Bilişsel Davranışçı Terapi OKB'si Olan Çocuklar ve Ergenler İçin Etkili mi?

Obsesif kompulsif bozukluğu olan bir çocuğa sahip olmanın tüm aileyi etkilediğine şüphe yok. Pediatrik OKB'nin nasıl bozulmuş rutinlere, çocuklar için stresli sosyal etkileşimlere ve ebeveynler için kötü iş performansına neden olduğu hakkında daha önce yazmıştım. OKB tarafından dikte edilen bir hanede artan stres ve kaygı düzeyleri ile hayal kırıklığı, öfke ve üzüntü duyguları norm haline gelir.

Doğru yardımı mümkün olan en kısa sürede almanın ne kadar önemli olduğunu da yazdım. Ebeveynler veya diğer bakıcılar olayların "o kadar da kötü olmadığını" düşünse bile, durum muhtemelen sandıklarından daha kötüdür. OKB'si olan çocuklar (ve yetişkinler) semptomlarını gizlemekte ustalaşabildikleri için, genellikle hastalıklarının gerçek boyutunu bilen tek kişiler onlardır - ebeveynler, çocuklarının çektiği acının boyutunu çoğu kez fark etmezler. Ve OKB'nin gerçekten “o kadar da kötü” olmaması ihtimaline karşın, tedaviyi geç değil, erken aramak her zaman daha iyidir.

Yayınlanan ilginç bir incelemedePsikiyatri AraştırmasıOKB'si olan çocuklarda ve ergenlerde (tümü 18 yaşın altındaki) Bilişsel Davranışçı Terapinin (BDT) etkinliği ile ilgili tahminler yapılmıştır:

Yordayıcı analizlerde, BDT'ye daha kötü yanıt, daha yaşlı yaş, daha yüksek OKB belirti şiddeti, daha yüksek düzeyde OKB ile ilişkili bozukluk, daha kötü depresif belirtiler, herhangi bir eş tanılı ruhsal bozukluğun varlığı ve OKB belirtilerinin daha yüksek aile uyumu ile ilişkilendirildi. Başlangıçta ilaç tedavisi, CBT etkinliğinin bir göstergesi değildi.

Orada sürpriz yok. Bu analiz, OKB sağlam bir şekilde yerleşmeden önce OKB için mümkün olan en kısa sürede yardım almanın önemini doğrulamaktadır.

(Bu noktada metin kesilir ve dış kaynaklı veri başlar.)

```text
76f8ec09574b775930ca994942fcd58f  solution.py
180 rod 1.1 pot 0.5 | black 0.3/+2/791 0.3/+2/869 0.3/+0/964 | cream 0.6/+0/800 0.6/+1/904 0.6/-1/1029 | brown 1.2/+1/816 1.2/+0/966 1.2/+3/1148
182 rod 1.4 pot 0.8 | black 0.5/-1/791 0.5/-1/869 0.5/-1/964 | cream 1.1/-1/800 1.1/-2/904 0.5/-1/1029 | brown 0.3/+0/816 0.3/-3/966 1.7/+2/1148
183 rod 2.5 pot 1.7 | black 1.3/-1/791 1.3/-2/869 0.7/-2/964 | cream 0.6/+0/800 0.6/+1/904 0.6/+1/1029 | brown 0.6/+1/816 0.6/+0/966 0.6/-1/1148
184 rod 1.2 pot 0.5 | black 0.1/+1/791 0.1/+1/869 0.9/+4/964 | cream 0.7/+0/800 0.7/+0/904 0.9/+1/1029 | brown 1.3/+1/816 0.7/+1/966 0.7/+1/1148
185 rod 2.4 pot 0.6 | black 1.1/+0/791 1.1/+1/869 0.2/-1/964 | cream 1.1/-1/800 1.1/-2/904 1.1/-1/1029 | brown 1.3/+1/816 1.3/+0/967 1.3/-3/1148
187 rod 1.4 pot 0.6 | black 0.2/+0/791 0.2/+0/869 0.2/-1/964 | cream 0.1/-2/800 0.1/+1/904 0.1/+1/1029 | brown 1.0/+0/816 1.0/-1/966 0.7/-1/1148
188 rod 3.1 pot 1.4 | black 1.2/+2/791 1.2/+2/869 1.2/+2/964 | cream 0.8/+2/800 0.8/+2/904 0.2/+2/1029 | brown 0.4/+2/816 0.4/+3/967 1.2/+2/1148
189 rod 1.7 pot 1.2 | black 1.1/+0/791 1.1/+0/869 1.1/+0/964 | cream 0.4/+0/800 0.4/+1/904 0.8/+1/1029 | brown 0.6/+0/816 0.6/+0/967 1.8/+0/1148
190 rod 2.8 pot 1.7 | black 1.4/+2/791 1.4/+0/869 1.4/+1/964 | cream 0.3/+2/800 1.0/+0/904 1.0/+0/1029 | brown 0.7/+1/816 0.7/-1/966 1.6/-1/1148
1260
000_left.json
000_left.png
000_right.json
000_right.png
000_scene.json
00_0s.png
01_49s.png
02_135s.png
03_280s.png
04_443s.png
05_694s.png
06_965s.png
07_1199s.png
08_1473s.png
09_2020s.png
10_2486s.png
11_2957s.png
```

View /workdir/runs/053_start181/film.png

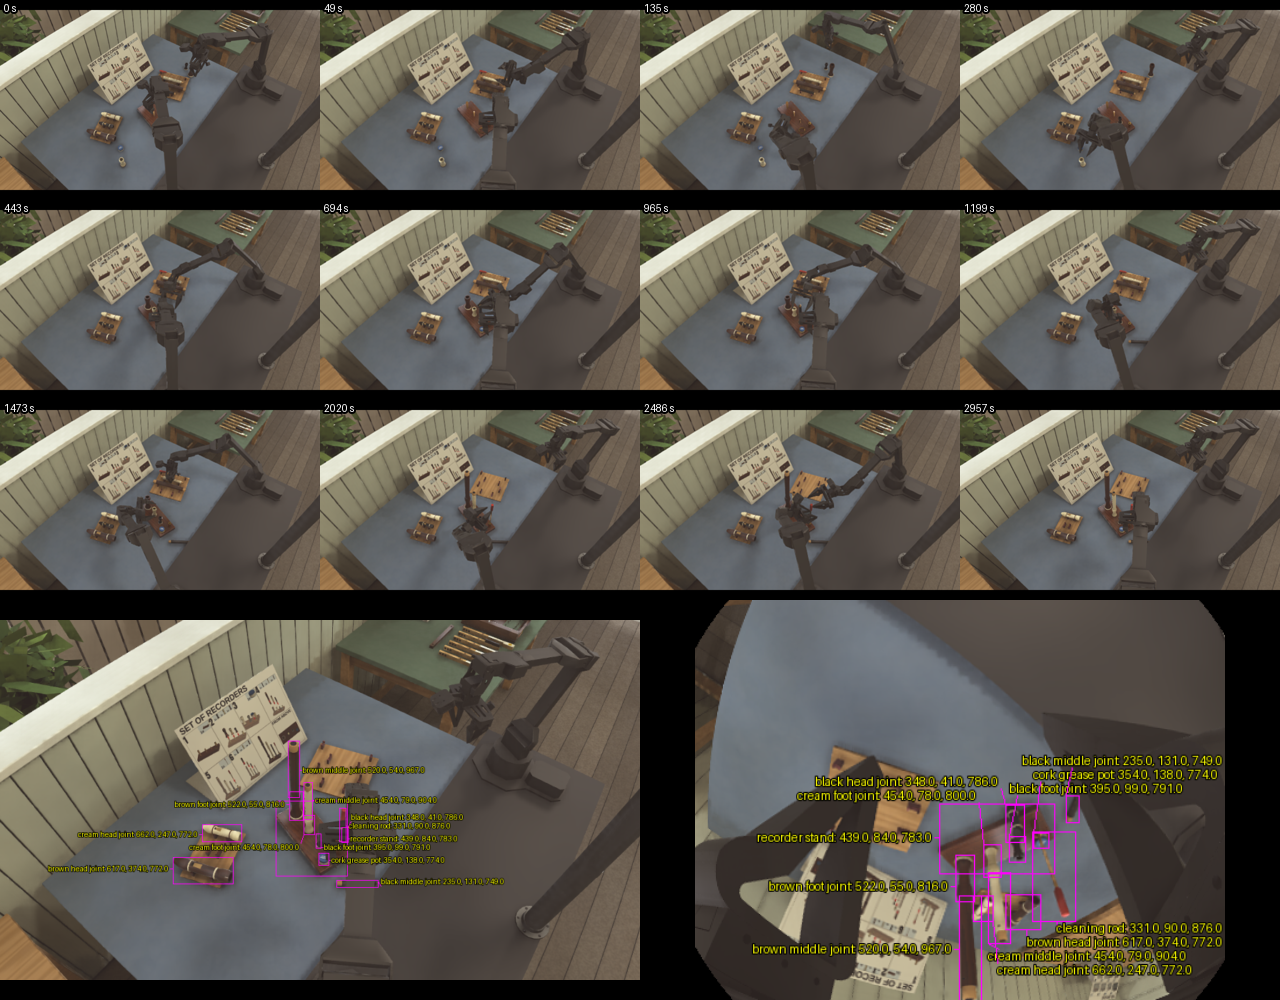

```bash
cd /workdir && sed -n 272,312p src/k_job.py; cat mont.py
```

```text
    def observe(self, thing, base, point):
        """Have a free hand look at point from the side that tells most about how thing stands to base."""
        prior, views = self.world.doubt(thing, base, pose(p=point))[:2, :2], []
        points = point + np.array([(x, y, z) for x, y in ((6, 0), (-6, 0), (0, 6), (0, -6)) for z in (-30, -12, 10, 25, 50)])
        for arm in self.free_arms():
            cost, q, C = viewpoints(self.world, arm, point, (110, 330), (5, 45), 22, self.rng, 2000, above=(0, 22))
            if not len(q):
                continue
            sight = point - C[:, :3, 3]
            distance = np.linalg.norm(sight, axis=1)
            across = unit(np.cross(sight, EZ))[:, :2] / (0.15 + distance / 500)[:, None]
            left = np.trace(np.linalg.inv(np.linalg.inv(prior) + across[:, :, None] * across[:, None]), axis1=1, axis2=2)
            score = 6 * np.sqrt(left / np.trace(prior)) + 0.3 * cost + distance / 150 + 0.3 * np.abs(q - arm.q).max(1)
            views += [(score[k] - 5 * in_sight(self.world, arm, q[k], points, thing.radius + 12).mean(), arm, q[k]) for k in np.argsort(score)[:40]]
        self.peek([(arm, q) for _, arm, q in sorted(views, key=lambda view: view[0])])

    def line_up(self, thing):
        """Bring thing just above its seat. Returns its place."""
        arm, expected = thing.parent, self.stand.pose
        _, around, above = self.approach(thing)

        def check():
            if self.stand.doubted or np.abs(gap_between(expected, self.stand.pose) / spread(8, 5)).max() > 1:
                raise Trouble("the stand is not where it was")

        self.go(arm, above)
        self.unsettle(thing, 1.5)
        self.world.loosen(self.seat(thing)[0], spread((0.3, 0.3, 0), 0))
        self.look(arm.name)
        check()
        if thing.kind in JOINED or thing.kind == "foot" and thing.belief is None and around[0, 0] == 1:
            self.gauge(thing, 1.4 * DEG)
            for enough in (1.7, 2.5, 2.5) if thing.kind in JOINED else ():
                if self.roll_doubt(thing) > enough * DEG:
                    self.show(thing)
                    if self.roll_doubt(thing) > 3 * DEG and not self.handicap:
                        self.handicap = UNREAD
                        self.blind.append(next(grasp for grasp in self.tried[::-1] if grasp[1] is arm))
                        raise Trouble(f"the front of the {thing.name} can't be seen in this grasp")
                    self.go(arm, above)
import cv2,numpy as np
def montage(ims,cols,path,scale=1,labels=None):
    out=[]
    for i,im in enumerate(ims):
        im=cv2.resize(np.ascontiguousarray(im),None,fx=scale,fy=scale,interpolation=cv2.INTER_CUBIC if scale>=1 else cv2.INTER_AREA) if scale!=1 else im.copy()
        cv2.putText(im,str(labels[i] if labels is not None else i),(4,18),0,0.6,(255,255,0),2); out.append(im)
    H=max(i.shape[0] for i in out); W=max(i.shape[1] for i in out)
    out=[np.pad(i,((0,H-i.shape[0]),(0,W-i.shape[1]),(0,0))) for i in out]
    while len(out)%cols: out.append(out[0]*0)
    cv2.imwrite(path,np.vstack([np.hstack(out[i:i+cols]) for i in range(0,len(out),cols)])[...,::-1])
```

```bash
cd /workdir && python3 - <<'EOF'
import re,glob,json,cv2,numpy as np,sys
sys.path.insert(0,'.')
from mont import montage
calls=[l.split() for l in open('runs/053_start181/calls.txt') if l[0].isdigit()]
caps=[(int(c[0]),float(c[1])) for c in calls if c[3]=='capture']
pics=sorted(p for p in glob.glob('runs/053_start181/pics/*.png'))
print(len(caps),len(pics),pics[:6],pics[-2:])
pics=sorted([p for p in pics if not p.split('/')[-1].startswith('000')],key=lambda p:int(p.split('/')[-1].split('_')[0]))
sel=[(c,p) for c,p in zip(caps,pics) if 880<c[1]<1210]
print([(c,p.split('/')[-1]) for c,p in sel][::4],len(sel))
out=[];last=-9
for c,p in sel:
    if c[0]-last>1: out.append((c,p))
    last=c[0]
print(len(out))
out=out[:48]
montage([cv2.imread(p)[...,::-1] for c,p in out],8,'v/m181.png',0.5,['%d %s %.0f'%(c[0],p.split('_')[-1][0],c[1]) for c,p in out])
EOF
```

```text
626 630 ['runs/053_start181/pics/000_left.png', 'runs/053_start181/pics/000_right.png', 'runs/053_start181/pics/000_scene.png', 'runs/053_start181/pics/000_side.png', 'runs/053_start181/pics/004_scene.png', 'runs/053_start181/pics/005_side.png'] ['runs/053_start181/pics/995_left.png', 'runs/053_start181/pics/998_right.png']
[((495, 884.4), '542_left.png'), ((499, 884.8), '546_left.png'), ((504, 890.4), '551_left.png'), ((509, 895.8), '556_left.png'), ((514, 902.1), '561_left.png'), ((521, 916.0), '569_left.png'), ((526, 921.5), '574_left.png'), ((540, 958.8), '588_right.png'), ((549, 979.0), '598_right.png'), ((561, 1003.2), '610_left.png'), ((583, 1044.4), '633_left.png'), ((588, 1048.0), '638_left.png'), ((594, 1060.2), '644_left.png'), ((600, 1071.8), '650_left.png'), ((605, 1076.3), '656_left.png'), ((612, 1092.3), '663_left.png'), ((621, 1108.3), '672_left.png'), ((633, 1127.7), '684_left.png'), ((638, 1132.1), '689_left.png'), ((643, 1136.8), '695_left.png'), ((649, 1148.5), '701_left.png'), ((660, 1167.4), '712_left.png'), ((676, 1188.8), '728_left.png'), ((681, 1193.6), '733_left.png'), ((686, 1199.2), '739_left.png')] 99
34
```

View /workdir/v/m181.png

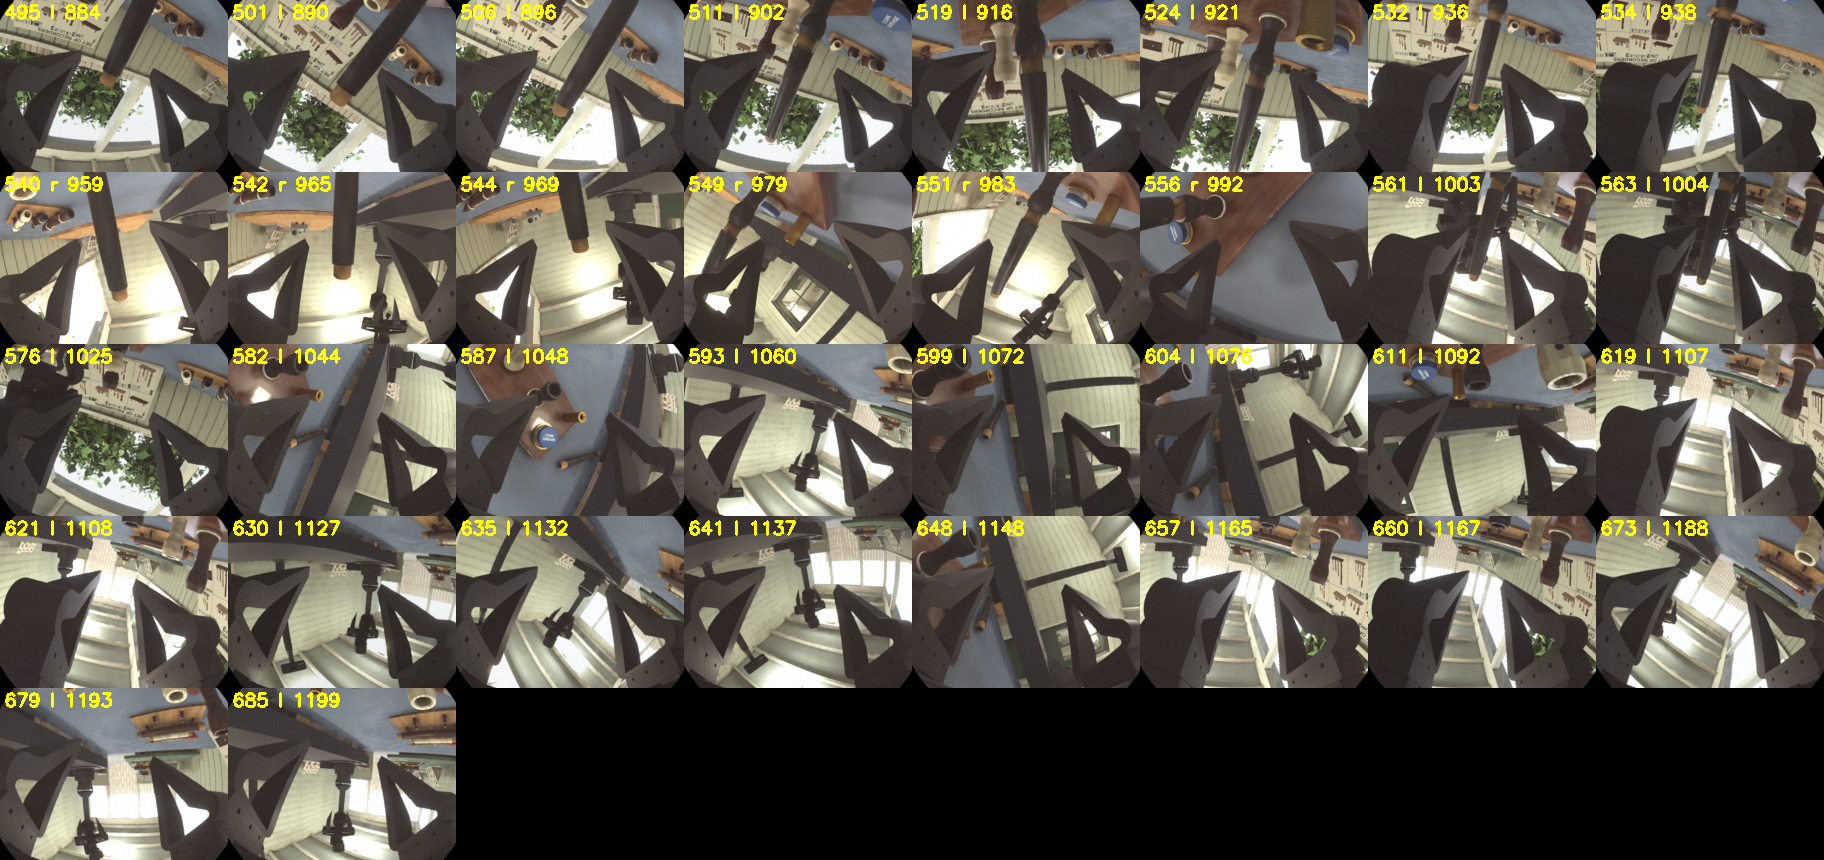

Komorbid tik bozukluğu olan OKB'li çocuklar ve ergenler tartışılırken biraz daha karmaşık hale gelir ve izlenecek en iyi yolun ne olduğu her zaman net değildir. Kendi ailemin deneyimine göre, oğlum Dan, OKB'si şiddetliyken yüzünde bükülmeler, seğirmeler ve tikler yaşadı. OKB'si olan çocukların yaklaşık% 50'sinde tikler ve Tourette sendromu görüldüğü ve bu çocukların% 15'ine Tourette sendromu tanısı konulduğu için bu nadir değildir. Dan’in durumunda, aldığı ilaçlardan bazıları tiklerine katkıda bulunmuş olabilir. Neyse ki, ilaçları bıraktıktan ve maruz kalma ve tepki önleme (ERP) tedavisi üzerinde çok çalıştıktan sonra, tüm tikleri, seğirmeleri ve yüz bükülmeleri ortadan kalktı. Onun eş tanılı depresyon ve YAB (Genelleştirilmiş Anksiyete Bozukluğu) teşhislerinin de yol kenarında düştüğünü not etmek ilginçtir.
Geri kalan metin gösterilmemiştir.